The foundation of all valuing — for a person who chooses to live — is the value of one’s own life. But one’s own life can only be a value if one chooses it. Since all other values, including moral values, depend on the value of one’s life, there is no basis for any moral requirement to value one’s life. The value of life — and with it all values and all morality — rest on the choice to live.

Objectivist ethics points out that it’s not an unchosen burden, as ethical systems based on duty or altruism are. It’s the means to an end you have to choose — your life, your flourishing, your happiness.

If life is a choice, death is an option. Because the choice to live is the foundation of morality, moral arguments do not apply to a person who has opted to die. There is, therefore, no basis to condemn a person who has chosen to die.
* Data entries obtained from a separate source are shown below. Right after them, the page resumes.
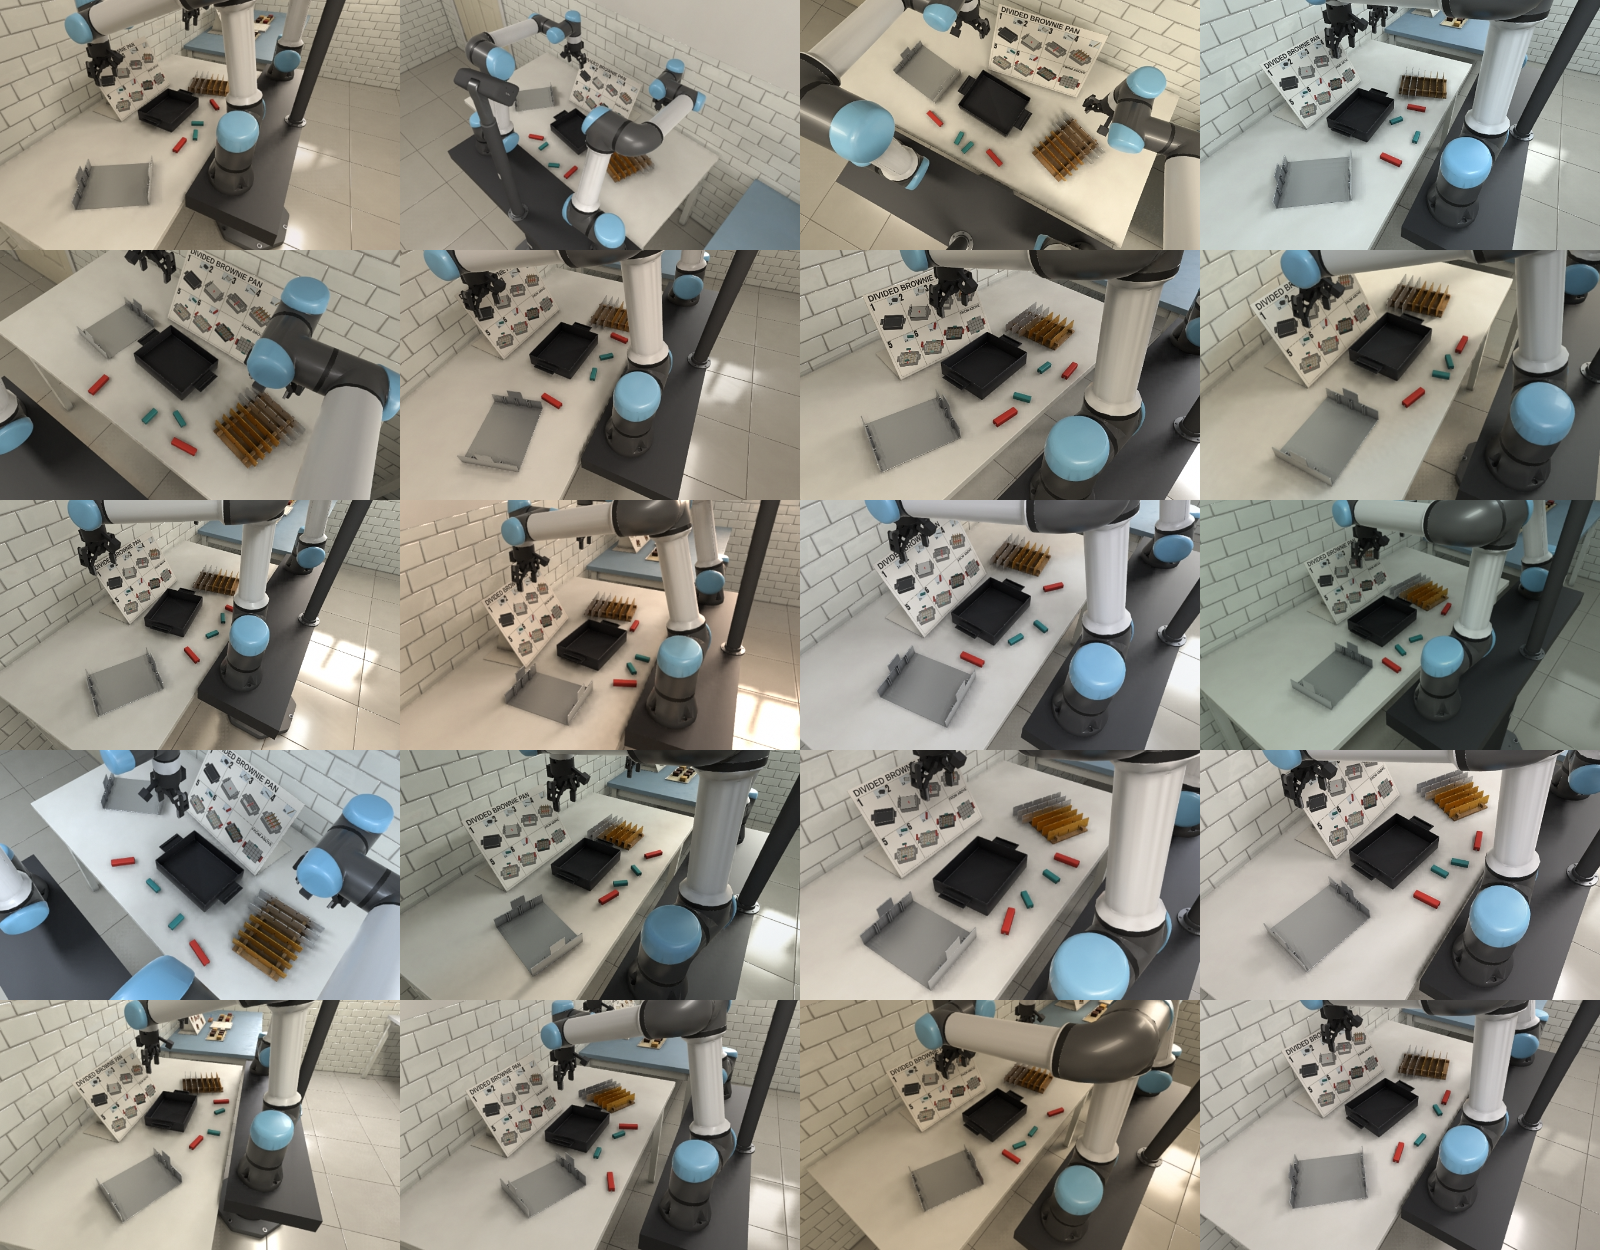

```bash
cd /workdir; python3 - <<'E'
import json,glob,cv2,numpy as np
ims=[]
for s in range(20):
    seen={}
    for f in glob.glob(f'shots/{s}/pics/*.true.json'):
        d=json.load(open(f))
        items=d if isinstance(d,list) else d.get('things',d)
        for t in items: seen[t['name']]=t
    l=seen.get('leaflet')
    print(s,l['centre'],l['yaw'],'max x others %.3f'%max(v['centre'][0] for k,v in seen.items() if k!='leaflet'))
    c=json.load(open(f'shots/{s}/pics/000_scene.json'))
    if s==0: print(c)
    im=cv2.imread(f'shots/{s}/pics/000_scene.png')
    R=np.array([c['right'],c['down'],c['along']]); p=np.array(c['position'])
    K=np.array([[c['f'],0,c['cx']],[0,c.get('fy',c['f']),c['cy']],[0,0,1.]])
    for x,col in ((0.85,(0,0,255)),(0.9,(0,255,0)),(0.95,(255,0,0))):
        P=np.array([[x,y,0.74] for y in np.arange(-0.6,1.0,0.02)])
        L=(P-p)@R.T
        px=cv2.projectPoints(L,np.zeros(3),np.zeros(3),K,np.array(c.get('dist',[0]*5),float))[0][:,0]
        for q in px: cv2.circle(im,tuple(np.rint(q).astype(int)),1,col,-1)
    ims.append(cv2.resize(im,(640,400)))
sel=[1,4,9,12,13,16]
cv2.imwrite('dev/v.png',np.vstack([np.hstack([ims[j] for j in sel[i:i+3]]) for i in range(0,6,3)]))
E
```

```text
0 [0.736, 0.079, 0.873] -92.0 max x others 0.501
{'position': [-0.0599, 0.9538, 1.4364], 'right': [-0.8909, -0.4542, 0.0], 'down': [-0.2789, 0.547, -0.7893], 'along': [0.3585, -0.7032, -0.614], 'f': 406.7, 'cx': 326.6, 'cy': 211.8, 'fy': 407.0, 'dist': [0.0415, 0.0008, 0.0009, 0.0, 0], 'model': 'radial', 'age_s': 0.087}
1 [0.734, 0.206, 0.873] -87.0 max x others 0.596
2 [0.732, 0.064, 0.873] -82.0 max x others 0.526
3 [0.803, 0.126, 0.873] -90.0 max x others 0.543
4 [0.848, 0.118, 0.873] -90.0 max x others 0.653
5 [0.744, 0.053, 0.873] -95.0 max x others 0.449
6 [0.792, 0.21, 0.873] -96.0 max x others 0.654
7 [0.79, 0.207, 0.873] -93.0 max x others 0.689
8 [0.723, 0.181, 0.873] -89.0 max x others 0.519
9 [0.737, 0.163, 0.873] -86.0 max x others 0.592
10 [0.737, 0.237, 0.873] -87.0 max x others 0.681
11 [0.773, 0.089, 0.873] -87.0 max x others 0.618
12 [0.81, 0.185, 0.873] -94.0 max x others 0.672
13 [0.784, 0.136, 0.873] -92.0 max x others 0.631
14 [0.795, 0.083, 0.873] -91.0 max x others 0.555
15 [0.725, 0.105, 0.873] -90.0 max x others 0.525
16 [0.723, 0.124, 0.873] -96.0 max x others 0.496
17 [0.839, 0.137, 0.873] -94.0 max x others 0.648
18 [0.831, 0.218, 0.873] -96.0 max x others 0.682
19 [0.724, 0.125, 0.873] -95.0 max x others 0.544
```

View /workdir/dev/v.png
Accepting that you have the option to die does not have to mean rejecting the value of life

Accepting that death is an option, and that people who see no reason to live for themselves don’t owe it to others to live for them, rules out the possibility of a life worse than death.

If you are not willing to live for the sake of others, and if others will not force you to live for their sake, then you can never be trapped in a life so miserable that you would rather not exist at all. And if you know that those who matter to you would not want you to live in such misery for their sakes, then you can never be held to such a life by your feelings for them.

If you accept that you are free to die, then you can seriously consider the choice to live. You’re free to choose your life based on the values you see in it—and so long as values are open to you, you can focus your life on the things that make it valuable to you.